(November 8, 2018 at 7:31 pm)AtlasS33 Wrote:(November 7, 2018 at 10:15 am)Jörmungandr Wrote: The expression that "the exception proves the rule," supposedly originally meant that the existence of an exception implies the existence of a more general rule. In this case, a more general rule exists (maybe). However, the existence of the more general rule does not itself testify as to whether the wife beating passage is intended to be conformant to the general rule, or is pointing out an exception which, justifiably violates the general rule. You are arguing that it is simply another case of the more general rule. That does not appear to be the case, as lex talionis does not appear to be involved in the wife beating surah, so it wouldn't be an example of such. An example of that is that the surah says to respond to feared rebellion with deprival of sex. That is not repaying kind in kind, so the verse has already departed from lex talionis. So what is your argument that the wife beating surah is an example of lex talionis and not an exception to it based on? It appears to read as if it were an exception. If husbands were expected to treat their wives the same way that their wives treat them, then why are there three graded responses to the same offense? It doesn't read as a confirmation of the lex talionis verse, but as an exception to it.

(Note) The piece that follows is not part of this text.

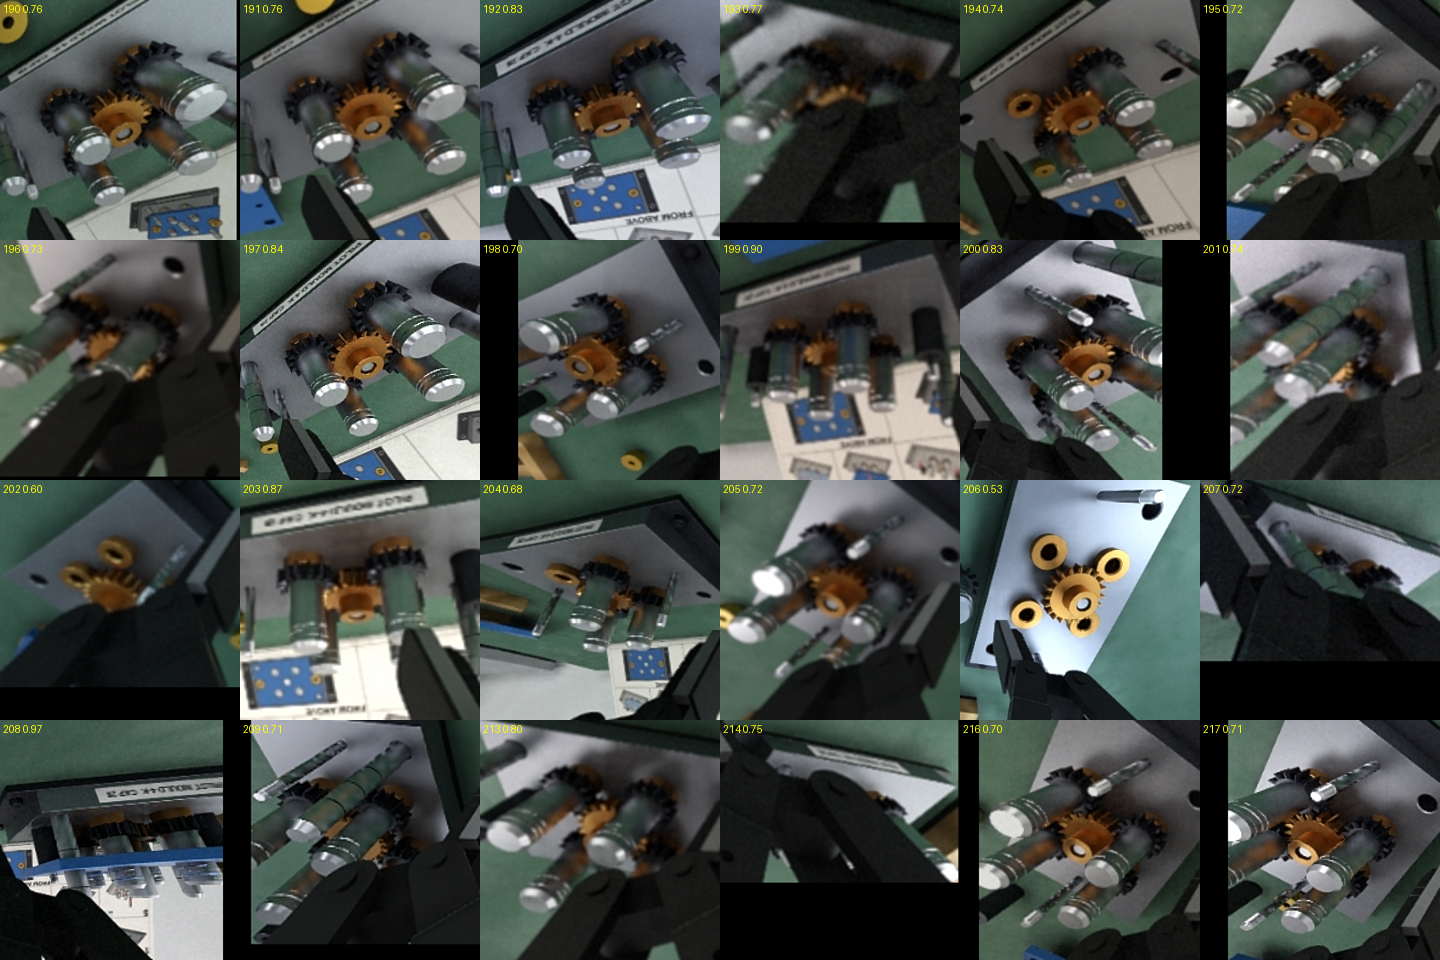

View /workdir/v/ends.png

I think pin-pointing the trigger for the punishment is the key; and the trigger is "the rebellion".
"Rebellion" in itself is a very loose word; for example you can rebel on the norm by wearing emo style, or rebel on the norm by cutting yourself, or rebel on the norm by killing masses. Thus rebellion's meaning is missing if you don't specify its "kind".
Completing the example, let's say I see Agatha. Agatha has scars on her hands. So I assume that she rebelled on her norm and society by choosing the self-inflicted wounding.
That way, I specified what her rebellion is.
In the wife-beating verse; the word "rebellion/نشوز" is also loose without a specification.
There are 3 graded responses for 3 kinds of rebellions, the rebellion kinds are implicit (in my view) and I derived them from the punishments for each, putting "the eye for an eye" as my standard for deriving the types.
It's not the same offense. It's 3 degrees of the offense, and each punishment suit the degree.
I made three objections. You responded to only one. Moreover, that there are three different responses adds to the case that it's not lex talionis.